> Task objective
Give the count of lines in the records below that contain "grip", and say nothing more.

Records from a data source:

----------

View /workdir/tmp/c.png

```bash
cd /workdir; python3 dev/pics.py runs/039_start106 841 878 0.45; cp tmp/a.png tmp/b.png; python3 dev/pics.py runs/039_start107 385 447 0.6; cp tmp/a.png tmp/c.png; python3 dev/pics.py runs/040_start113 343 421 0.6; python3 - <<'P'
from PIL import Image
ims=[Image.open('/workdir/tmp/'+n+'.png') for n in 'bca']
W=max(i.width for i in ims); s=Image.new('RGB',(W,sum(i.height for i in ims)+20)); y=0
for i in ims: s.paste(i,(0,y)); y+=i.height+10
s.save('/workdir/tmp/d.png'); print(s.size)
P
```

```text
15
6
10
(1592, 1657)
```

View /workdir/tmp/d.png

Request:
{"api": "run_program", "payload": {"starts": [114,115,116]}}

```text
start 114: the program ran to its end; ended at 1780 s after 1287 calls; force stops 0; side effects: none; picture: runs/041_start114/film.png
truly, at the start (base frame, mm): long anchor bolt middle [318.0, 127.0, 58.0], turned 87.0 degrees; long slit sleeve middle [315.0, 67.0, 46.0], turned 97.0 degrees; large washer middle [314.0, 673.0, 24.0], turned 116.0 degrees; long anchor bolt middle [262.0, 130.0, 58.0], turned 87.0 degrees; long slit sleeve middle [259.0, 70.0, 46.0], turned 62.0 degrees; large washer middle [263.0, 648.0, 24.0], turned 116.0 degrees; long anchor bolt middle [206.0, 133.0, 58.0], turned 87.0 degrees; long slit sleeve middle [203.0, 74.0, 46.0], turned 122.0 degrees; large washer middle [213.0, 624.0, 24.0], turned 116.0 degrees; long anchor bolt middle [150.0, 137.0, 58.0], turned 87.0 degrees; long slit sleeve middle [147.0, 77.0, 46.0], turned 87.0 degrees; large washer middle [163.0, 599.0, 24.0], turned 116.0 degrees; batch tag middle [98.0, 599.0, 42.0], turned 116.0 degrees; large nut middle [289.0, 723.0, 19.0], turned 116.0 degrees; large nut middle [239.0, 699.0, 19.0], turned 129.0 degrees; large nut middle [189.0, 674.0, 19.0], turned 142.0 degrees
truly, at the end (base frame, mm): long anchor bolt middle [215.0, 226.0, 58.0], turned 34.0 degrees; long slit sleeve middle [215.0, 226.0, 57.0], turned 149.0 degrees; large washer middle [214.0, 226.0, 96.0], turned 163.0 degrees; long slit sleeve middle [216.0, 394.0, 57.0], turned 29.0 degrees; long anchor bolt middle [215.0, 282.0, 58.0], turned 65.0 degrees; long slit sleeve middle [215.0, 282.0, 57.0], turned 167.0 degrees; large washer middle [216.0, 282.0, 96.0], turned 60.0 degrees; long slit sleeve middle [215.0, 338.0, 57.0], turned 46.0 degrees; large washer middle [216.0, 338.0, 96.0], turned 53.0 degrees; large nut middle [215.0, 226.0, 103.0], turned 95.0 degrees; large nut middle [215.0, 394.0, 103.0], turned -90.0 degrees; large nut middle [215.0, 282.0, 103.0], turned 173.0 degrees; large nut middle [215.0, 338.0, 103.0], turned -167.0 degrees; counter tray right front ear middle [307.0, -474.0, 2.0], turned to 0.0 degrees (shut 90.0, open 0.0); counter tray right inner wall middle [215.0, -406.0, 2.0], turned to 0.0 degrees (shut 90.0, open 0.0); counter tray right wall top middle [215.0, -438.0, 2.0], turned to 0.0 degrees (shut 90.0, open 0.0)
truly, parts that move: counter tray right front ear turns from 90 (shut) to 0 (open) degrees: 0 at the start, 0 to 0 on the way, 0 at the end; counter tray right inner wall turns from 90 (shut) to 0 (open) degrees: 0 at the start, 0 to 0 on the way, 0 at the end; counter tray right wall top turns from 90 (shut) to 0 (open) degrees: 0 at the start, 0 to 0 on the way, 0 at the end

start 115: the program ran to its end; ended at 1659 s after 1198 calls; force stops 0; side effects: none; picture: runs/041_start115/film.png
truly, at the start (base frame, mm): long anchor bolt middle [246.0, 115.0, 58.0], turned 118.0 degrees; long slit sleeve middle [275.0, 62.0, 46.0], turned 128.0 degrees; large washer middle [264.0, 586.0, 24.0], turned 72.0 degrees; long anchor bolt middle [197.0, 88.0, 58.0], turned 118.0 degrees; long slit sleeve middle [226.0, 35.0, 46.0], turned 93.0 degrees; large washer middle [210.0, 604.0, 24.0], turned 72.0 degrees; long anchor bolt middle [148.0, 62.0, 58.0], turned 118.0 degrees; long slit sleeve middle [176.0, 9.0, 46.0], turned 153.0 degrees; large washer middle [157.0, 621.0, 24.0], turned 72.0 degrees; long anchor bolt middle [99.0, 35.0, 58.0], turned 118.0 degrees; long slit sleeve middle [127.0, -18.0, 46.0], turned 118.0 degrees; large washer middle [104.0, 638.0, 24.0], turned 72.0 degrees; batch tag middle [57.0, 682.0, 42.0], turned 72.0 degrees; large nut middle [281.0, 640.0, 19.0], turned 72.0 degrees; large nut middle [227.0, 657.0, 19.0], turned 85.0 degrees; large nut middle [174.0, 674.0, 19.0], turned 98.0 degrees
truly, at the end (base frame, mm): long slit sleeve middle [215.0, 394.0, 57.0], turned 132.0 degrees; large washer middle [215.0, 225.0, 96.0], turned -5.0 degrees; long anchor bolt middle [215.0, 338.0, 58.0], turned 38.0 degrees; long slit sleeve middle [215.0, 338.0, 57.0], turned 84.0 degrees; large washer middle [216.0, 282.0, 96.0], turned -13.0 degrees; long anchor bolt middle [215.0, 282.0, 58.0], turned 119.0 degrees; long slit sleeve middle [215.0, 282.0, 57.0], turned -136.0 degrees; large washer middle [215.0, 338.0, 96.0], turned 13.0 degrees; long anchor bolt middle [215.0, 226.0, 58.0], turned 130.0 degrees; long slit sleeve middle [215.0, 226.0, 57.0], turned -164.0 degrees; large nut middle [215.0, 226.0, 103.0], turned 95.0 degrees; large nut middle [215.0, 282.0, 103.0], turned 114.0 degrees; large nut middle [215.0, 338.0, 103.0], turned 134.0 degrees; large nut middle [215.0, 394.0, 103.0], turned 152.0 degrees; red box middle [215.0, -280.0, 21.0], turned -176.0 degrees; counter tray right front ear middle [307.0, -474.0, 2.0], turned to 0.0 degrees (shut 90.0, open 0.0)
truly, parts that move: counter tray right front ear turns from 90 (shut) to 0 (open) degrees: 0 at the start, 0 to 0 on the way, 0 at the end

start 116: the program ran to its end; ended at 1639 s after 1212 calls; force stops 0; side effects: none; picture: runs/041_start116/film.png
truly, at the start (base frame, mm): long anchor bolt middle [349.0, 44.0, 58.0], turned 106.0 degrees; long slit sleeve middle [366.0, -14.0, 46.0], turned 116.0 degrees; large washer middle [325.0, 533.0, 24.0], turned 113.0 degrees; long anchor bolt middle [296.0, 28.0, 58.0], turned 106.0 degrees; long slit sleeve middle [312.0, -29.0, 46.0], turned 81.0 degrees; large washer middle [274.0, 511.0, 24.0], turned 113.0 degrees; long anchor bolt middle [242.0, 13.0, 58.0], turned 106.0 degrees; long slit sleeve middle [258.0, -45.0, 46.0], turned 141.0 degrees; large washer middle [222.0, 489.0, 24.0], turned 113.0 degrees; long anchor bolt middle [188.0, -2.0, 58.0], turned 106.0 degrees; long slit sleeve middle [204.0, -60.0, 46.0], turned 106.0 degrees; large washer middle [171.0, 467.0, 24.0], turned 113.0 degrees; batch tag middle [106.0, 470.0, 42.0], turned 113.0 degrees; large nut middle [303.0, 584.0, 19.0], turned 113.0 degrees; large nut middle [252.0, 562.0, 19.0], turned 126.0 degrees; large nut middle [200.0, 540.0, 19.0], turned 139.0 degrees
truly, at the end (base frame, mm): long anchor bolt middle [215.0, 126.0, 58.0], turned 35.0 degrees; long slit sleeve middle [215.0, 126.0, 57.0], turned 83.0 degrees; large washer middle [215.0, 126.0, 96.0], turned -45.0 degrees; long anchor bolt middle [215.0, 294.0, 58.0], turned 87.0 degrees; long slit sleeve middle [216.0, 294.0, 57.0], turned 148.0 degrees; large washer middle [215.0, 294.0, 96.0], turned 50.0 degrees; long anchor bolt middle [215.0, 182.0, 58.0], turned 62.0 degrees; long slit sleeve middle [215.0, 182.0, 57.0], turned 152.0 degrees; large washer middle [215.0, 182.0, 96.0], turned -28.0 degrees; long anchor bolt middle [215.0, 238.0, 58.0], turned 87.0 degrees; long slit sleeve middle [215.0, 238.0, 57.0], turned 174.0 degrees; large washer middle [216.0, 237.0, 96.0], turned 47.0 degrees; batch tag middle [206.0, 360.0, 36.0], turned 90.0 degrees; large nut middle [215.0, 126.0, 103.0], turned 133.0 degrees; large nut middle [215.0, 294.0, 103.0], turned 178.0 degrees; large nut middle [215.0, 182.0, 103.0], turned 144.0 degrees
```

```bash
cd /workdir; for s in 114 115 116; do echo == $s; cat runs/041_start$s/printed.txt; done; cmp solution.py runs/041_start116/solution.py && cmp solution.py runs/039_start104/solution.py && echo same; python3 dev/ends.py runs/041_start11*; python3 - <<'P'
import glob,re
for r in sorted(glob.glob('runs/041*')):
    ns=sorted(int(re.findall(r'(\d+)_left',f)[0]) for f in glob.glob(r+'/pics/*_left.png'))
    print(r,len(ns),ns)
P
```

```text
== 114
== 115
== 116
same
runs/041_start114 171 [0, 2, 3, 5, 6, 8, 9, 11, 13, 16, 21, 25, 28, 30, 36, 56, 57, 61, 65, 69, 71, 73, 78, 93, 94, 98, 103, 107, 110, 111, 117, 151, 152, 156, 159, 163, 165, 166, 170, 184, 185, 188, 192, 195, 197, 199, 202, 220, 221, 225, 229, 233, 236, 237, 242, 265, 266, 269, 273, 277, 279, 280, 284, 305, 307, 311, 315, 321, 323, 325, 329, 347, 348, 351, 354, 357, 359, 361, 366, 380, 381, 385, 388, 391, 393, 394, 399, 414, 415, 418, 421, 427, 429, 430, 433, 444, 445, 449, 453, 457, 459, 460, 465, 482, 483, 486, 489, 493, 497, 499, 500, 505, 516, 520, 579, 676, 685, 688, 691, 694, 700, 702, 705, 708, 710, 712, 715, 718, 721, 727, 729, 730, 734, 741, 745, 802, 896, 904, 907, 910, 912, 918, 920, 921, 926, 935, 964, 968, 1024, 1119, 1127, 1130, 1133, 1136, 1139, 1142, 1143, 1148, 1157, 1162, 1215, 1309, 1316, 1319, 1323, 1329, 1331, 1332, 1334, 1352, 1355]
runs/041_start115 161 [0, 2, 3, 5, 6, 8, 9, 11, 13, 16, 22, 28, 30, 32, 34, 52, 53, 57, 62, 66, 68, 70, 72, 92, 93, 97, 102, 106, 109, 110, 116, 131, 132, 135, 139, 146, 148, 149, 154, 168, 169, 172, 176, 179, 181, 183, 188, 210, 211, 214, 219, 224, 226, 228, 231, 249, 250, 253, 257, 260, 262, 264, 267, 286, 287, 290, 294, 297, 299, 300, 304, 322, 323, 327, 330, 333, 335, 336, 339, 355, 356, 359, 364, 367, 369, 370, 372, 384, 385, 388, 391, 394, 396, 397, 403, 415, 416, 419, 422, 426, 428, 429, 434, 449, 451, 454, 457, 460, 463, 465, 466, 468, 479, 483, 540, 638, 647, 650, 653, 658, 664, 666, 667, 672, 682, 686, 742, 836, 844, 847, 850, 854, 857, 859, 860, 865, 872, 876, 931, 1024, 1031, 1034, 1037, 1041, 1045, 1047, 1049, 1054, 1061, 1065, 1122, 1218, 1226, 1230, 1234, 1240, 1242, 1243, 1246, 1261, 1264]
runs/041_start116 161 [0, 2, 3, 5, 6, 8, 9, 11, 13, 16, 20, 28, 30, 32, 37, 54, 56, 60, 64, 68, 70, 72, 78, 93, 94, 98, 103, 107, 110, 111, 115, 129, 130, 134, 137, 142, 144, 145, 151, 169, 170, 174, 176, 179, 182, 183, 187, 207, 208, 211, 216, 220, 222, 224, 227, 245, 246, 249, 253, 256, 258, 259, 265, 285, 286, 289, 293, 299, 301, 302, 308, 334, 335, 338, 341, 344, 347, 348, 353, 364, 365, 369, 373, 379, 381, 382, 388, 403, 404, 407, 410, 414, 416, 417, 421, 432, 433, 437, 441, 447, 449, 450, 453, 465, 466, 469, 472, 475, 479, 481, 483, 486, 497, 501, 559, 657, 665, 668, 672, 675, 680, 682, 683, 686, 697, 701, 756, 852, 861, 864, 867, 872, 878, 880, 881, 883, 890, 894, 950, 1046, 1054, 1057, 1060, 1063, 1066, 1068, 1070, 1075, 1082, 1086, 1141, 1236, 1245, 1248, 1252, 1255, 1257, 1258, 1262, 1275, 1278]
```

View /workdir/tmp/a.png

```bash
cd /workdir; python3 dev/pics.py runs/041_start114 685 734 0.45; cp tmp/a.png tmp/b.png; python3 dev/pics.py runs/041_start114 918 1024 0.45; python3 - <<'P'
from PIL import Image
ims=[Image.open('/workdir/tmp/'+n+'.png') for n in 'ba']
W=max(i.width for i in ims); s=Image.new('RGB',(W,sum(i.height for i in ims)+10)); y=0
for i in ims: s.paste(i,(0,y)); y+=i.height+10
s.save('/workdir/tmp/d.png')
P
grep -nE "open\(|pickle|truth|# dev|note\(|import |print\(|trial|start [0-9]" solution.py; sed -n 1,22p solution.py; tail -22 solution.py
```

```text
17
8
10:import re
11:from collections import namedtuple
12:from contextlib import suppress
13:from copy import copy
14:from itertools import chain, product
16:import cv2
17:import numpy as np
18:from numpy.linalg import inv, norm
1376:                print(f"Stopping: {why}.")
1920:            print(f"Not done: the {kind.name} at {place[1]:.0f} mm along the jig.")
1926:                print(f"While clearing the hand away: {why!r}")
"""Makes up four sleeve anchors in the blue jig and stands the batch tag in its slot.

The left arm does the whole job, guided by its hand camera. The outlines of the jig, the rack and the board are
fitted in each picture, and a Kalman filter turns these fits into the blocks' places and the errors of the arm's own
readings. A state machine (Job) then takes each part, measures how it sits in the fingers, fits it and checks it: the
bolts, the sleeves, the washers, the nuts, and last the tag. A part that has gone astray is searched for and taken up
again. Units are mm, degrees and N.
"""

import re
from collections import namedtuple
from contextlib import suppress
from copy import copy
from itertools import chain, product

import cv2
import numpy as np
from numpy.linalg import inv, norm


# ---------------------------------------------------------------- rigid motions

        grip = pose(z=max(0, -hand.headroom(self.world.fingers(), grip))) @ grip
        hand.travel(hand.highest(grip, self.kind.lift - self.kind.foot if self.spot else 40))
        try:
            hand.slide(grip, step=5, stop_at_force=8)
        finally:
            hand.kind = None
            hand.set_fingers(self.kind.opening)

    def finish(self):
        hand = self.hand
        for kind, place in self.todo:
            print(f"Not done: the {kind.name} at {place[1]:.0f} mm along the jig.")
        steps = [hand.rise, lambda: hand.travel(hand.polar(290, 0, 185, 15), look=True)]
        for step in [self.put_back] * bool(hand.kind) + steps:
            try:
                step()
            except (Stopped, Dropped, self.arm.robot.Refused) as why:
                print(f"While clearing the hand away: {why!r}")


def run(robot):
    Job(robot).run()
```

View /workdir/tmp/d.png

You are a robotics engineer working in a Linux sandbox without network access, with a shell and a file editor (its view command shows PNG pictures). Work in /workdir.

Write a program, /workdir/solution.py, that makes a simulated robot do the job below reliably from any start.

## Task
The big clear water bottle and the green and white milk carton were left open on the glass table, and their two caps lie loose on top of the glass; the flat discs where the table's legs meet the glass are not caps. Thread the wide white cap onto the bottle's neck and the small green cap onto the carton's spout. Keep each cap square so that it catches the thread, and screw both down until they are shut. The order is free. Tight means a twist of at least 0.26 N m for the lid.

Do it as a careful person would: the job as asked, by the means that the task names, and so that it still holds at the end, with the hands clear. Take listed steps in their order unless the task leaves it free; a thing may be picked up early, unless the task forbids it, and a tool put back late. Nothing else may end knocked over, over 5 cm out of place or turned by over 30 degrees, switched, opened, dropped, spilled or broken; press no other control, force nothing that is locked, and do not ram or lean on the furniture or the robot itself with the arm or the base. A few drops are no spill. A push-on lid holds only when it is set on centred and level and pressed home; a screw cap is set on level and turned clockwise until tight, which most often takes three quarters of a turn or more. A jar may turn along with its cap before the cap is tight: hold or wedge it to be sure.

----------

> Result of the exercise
3